Gertie sighed. “I’m not sure we ever were in any shape to keep up with Fortune, although she appears to have lost some of her garments in this exchange.”
Ida Belle looked down at my foot where Gertie pointed and raised her eyebrows. “I didn’t even notice. I’m losing my touch.”
“The dog was hungry,” I explained. “It was either the shoe or my foot. When Lyle started shooting, the shoe seemed the better option.”
Suddenly, it registered that Lyle had my shoe, and no doubt some nosy neighbor had already called in the shots fired. I groaned. “When Lyle gives that shoe to Carter, he’s going to know it’s mine. I was wearing them this morning because I jogged to the café.”
“More than one person can have the same tennis shoe,” Gertie argued.
“Yeah, but my DNA is in this one,” I said.
Ida Belle waved a hand in dismissal. “Carter’s not going to do a DNA test on a tennis shoe on a trespassing charge. Besides, Lyle’s not going to give him the shoe in the first place, or he’ll have to admit he was the one shooting.”
“Those big holes in his fence are sorta a dead giveaway,” I pointed out.
Gertie relaxed a bit. “Carter can’t prove it happened tonight, and Ida Belle’s right. Lyle avoids the cops like the plague. I guess thanks to Ted we know why.”
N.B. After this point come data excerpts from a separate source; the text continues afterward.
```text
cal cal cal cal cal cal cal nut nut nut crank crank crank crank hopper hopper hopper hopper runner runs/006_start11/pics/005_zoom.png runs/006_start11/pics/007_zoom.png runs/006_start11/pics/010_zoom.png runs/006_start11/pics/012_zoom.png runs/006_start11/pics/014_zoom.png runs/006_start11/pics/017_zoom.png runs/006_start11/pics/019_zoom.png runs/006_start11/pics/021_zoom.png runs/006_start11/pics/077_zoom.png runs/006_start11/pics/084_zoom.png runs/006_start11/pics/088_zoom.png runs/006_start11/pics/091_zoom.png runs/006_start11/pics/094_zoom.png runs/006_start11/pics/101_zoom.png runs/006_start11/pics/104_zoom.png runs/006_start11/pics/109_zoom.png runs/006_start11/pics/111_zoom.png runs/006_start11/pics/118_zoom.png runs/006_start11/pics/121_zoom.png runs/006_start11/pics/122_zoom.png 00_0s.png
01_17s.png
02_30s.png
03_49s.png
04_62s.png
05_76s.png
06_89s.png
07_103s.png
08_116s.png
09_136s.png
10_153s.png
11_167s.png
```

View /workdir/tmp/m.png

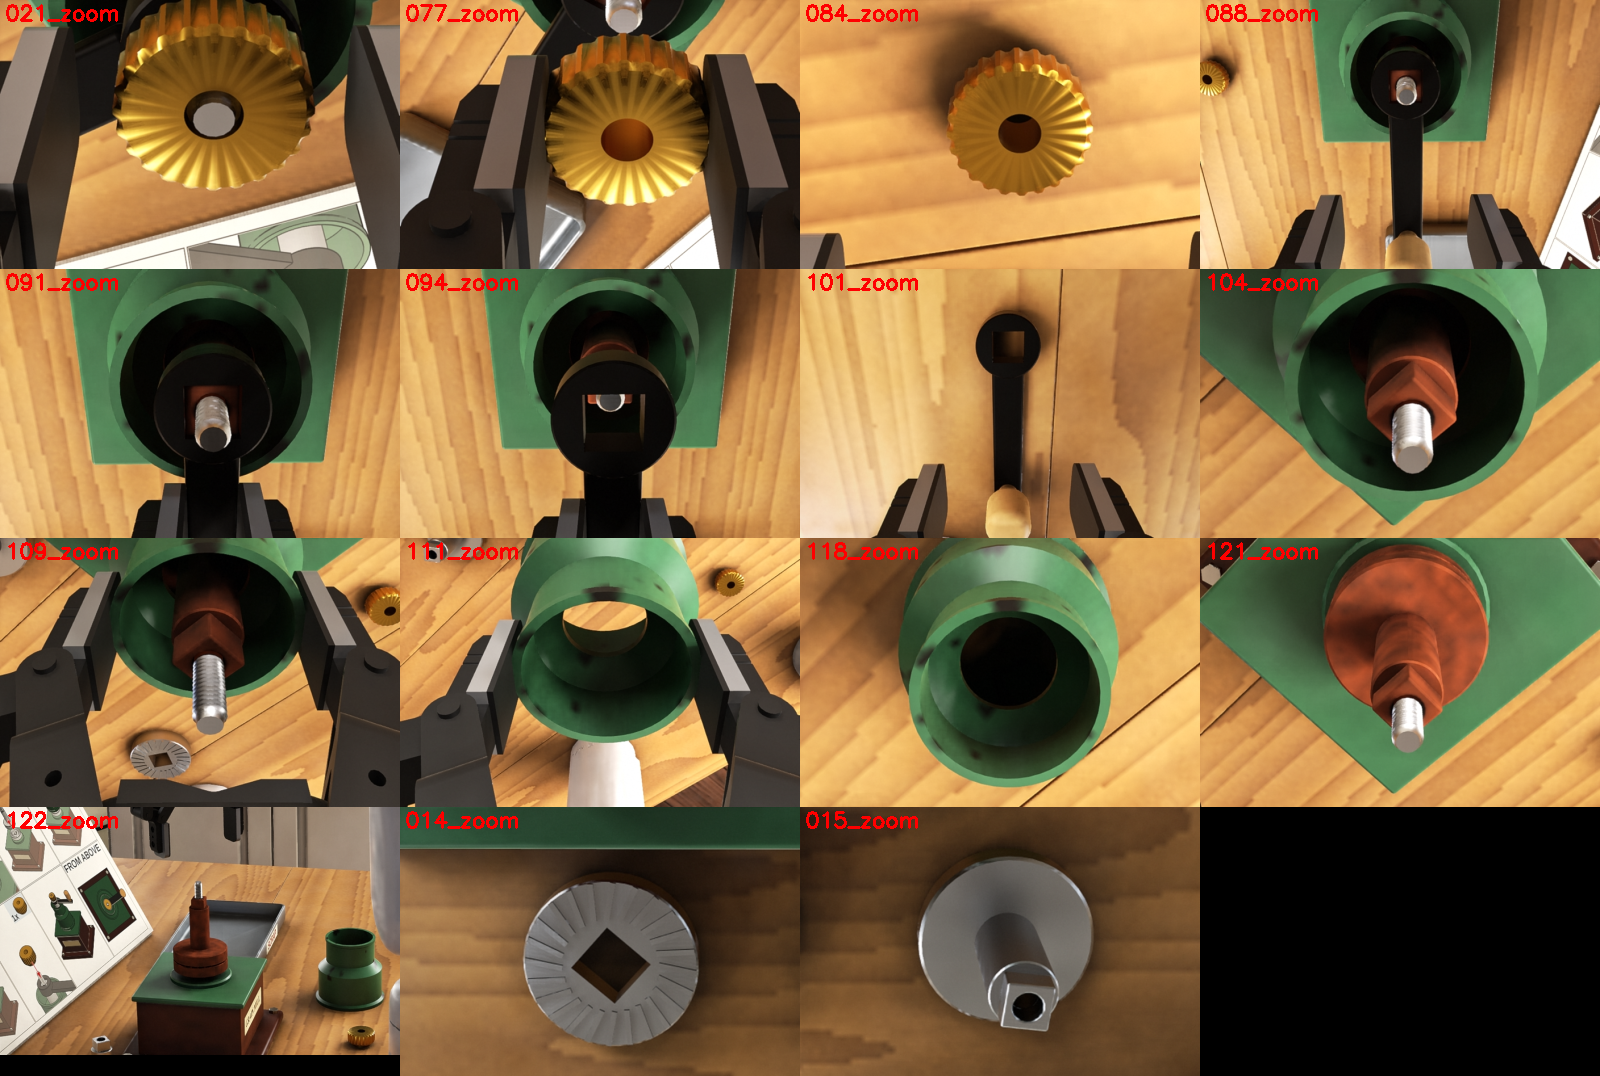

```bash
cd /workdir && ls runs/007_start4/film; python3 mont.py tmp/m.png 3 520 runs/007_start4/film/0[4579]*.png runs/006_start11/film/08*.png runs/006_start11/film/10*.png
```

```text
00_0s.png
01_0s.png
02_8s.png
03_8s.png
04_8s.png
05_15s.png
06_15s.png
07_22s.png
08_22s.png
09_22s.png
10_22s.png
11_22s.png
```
Everything Ida Belle said made sense, so I relaxed a little. Unless Lyle had seen me jogging and normally spent time memorizing ladies’ tennis shoes, he wouldn’t be able to place the shoe. I threw a log in Ida Belle’s fireplace and fired it up to burn the incriminating remaining shoe before taking a seat on the brick hearth. Sinful was hell on clothing.
“I’m going to get some ice for that ankle,” Ida Belle said and headed to the kitchen. A minute later, she was back with a dishrag full of ice that she tied in a knot and put on Gertie’s ankle. “Why in the world did you scream, anyway? It was just a chicken snake.”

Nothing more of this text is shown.